Abstract 12530: Tristetraprolin-mediated mRNA Degradation of Mitochondrial Electron Transport Chain Proteins Protects the Heart Against Iron Deficiency

Abstract

Introduction: Iron deficiency is the most common nutrient deficiency in the world, and cells respond to iron deficiency by activating iron regulatory proteins (IRP) to increase cellular iron uptake and availability. Although iron overload can cause cardiomyopathy, iron deficiency does not normally lead to cardiac damage. Tristetraprolin (TTP) is a tandem zinc finger protein that binds to the AU-rich elements (AREs) in the 3’ untranslated regions (UTR) of mRNA molecules and causes their degradation. We recently showed that TTP plays a role in iron conservation in the cell by targeting and degrading the mRNA for the iron importer, transferrin receptor 1. However, it is not clear how cells respond to conditions when cellular iron uptake and availability are not sufficient to match the demand. We hypothesized that TTP protects against cardiac dysfunction under iron deficiency by targeting the mRNAs of Fe/S cluster-containing proteins in the mitochondria. Results: To assess the effects of TTP on mitochondria, we first performed an unbiased in silico screen and identified a number of mRNAs that contain the consensus TTP-binding sequence in their 3’ UTR. Of those, steady-state levels of several mRNAs were increased with TTP deletion. However, only the mRNAs of three genes were shown to be bound by and be degraded by TTP protein: NDUFS1 in complex I, UQCRFS1 in complex III and mitochondrial aconitase.
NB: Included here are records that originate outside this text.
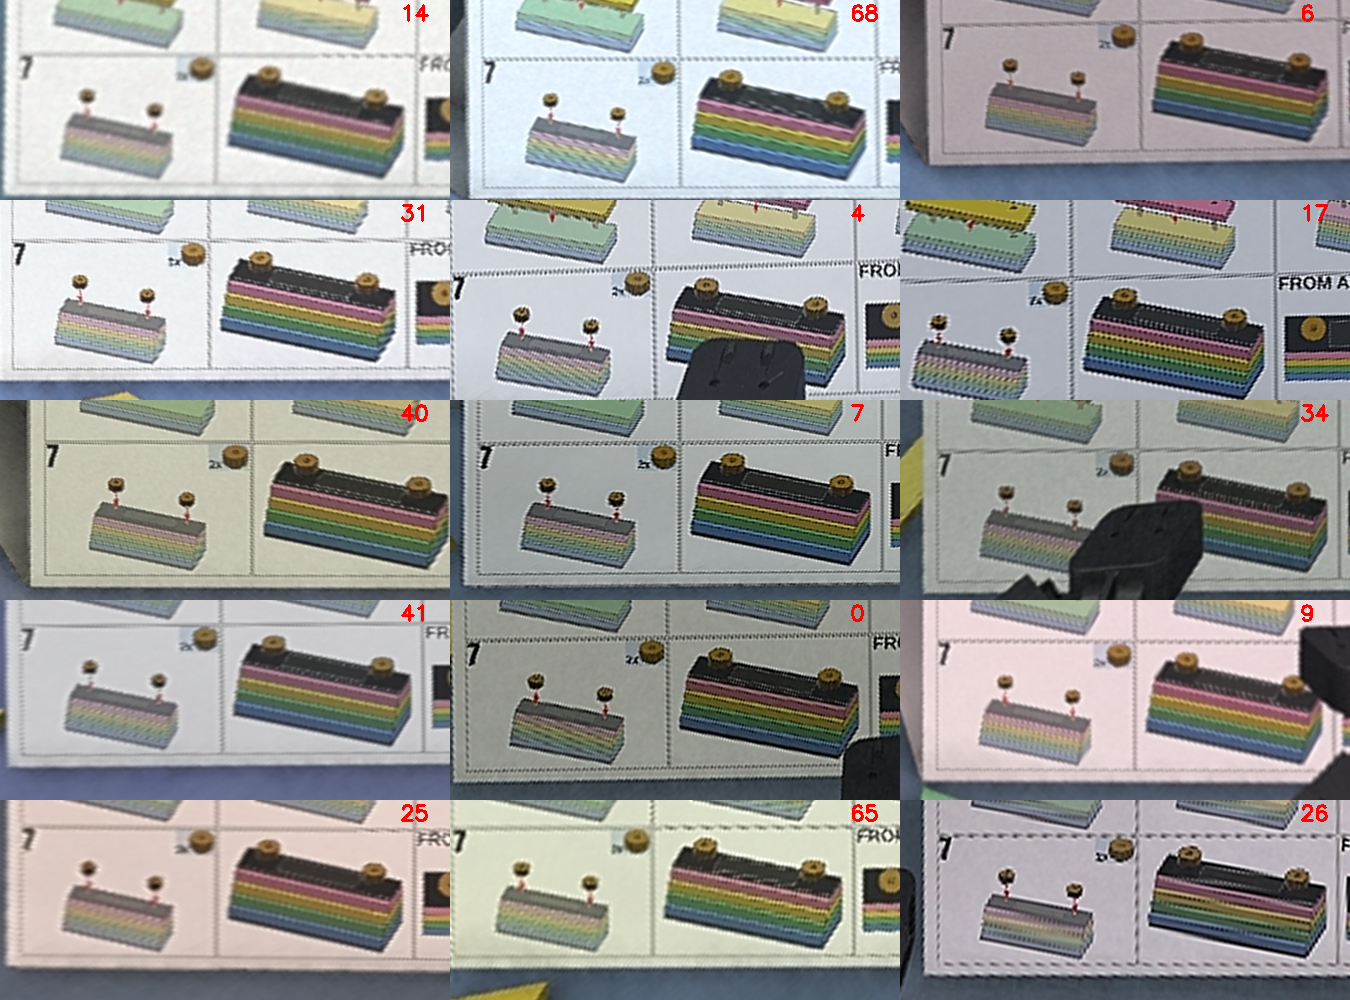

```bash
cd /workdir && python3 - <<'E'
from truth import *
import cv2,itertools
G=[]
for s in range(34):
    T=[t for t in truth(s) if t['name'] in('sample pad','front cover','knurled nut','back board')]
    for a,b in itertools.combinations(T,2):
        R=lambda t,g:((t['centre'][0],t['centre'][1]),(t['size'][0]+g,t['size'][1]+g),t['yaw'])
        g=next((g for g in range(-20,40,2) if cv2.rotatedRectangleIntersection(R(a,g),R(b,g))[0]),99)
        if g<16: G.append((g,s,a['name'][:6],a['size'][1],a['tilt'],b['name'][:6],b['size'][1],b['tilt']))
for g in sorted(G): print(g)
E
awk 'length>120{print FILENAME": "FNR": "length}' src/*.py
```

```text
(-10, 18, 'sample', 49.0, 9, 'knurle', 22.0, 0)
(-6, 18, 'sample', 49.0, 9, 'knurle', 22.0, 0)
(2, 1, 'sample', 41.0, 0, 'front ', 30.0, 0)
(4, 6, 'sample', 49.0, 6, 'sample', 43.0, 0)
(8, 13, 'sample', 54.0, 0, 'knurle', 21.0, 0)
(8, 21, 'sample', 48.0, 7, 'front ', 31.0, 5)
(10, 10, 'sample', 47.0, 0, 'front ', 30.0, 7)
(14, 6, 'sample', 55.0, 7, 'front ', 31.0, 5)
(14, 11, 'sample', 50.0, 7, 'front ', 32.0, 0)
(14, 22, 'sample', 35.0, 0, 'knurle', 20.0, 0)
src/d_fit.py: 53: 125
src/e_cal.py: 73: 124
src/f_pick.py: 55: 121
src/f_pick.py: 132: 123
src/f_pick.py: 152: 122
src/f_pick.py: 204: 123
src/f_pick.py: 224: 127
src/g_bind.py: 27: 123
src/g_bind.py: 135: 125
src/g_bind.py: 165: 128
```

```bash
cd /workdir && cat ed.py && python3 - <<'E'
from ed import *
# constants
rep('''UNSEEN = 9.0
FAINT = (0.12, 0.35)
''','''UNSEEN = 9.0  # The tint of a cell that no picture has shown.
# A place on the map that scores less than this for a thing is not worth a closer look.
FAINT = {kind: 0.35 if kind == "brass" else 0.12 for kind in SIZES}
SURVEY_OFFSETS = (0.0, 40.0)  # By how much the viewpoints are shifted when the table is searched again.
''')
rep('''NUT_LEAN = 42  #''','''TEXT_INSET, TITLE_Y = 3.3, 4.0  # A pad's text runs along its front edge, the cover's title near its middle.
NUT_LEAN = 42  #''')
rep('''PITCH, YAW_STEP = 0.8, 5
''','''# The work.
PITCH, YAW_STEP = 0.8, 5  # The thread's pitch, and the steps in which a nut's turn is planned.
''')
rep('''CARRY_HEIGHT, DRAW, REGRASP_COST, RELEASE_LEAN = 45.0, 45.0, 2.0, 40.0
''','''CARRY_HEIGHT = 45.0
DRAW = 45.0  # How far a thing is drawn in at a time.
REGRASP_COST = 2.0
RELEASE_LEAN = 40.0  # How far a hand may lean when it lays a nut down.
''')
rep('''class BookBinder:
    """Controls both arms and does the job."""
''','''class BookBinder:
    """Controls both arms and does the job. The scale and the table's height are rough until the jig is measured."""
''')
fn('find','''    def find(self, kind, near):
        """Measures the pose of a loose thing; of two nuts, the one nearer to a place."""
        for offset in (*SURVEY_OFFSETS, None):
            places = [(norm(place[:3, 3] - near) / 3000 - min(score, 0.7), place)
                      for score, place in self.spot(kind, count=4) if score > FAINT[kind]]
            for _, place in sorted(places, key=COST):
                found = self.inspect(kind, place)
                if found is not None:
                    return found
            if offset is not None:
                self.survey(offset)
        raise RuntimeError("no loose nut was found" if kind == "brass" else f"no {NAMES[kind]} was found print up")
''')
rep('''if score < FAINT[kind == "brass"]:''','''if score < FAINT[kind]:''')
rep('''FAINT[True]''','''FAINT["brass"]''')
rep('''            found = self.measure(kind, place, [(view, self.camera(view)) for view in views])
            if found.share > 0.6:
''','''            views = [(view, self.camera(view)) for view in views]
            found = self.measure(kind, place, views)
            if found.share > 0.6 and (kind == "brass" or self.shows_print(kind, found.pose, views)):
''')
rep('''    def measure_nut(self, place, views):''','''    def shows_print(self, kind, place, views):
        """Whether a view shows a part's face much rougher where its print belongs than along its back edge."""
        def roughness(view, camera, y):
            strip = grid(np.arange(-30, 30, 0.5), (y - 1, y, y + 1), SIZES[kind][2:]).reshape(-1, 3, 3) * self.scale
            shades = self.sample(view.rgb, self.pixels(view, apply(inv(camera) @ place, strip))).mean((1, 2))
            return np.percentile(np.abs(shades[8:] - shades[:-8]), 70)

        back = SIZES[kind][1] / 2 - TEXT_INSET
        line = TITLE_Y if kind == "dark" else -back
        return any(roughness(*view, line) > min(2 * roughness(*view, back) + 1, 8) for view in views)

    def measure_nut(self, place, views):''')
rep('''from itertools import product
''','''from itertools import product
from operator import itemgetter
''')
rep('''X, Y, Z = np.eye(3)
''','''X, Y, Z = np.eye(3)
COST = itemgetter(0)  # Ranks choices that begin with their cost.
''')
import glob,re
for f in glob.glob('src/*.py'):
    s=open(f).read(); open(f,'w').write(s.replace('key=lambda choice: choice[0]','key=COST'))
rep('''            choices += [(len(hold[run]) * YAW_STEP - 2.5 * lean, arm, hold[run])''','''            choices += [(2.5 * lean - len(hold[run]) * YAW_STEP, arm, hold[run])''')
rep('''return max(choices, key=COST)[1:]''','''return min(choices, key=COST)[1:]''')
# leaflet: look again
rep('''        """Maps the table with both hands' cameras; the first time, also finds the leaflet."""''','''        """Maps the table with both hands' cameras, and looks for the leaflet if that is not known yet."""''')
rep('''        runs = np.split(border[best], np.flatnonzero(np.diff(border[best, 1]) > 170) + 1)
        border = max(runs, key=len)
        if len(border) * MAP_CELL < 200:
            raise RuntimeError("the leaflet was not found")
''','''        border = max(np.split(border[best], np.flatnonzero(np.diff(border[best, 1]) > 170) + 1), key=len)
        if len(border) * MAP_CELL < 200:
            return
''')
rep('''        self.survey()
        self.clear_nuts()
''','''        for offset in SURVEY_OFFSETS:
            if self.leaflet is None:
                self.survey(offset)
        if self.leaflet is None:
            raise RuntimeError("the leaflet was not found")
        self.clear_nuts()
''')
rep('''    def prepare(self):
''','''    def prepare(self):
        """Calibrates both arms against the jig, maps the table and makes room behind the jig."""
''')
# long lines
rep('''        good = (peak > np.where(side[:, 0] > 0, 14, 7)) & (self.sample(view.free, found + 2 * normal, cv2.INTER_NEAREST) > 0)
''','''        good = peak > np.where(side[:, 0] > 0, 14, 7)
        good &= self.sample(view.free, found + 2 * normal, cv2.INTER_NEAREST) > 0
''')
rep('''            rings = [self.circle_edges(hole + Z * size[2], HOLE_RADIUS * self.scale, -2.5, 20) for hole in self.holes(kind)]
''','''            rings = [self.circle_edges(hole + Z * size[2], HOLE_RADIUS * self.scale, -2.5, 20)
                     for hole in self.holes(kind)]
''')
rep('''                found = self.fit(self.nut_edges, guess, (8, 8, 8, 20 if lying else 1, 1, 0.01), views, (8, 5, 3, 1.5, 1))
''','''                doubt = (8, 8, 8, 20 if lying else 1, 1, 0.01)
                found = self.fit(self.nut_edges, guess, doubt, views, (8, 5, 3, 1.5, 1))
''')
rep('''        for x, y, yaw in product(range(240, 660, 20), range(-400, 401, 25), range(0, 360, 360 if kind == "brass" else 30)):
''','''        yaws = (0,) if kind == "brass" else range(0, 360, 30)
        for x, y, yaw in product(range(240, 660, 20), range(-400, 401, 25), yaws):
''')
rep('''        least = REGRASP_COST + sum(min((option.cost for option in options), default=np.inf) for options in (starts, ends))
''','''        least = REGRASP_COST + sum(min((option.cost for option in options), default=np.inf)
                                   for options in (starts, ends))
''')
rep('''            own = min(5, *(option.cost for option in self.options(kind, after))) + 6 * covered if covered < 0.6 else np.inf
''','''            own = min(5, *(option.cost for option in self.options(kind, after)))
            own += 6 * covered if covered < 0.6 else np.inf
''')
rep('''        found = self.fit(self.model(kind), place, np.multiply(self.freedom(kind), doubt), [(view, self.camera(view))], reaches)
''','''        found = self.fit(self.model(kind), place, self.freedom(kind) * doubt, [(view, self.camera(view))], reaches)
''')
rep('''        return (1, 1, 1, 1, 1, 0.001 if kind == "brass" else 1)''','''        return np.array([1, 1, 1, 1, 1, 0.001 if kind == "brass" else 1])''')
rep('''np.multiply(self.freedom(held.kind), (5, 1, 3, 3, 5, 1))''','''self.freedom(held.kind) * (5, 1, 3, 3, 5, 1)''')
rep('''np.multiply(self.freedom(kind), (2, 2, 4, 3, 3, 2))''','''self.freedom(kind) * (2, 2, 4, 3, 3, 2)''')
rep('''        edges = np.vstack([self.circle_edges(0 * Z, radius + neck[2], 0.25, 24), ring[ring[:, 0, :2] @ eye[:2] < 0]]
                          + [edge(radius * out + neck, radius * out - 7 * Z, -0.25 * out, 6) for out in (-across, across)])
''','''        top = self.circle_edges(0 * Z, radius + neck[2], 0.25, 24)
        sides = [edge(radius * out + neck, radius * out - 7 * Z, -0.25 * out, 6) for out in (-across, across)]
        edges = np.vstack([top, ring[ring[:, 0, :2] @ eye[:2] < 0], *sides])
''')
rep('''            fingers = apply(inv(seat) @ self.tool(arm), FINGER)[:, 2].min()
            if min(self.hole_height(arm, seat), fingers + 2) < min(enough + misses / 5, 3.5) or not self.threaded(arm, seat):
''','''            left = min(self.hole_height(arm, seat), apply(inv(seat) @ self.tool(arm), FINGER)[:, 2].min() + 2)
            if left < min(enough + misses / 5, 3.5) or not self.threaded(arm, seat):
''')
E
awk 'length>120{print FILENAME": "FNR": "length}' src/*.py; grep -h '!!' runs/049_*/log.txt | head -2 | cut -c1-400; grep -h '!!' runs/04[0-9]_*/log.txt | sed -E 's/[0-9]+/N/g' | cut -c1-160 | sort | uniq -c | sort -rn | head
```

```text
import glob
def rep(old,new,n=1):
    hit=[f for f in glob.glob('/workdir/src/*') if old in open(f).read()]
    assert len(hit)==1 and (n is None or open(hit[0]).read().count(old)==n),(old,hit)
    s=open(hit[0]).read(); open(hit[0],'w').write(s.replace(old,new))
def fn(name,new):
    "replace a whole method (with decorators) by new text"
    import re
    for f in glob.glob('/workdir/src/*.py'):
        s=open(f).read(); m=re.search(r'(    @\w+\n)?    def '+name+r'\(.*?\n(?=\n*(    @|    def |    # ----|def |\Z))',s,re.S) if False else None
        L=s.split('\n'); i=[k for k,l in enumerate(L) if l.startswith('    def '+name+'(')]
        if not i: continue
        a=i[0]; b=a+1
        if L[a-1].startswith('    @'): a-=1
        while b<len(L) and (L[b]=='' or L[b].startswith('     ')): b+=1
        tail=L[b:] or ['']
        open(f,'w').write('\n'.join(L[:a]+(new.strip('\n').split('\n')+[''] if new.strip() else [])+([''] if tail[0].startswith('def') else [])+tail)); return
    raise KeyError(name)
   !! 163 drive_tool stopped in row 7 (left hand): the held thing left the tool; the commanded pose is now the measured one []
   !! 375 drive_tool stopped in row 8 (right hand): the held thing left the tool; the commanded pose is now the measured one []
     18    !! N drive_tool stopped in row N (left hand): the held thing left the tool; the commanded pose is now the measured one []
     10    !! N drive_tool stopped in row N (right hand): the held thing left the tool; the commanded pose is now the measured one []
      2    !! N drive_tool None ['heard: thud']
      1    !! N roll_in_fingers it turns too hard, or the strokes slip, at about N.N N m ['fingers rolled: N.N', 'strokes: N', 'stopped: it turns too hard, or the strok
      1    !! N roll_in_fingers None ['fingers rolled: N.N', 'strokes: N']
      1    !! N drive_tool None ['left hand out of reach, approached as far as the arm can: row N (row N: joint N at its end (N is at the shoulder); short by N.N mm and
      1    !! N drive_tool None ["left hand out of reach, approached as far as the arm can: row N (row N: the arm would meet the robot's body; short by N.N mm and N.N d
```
Interestingly, these proteins need Fe/S clusters to be active, suggesting that their protein levels are decreased in the absence of Fe/S cluster availability. We also demonstrate that in the absence of TTP and with iron deficiency, complex III gets formed with UQCRFS1, but without the required Fe/S cluster, which leads to the production of reactive oxygen species (ROS) and cellular injury. Finally, mice with systemic deletion of TTP display cardiac dysfunction under iron deficiency, demonstrating a major role for TTP in maintaining normal cellular function under iron deficiency. Conclusions: Our results provide a pathway that is activated in parallel to the IRPs and leads to degradation of mitochondrial mRNAs that require Fe/S clusters. This response to iron deficiency is critical to prevent excessive ROS production and cardiac damage.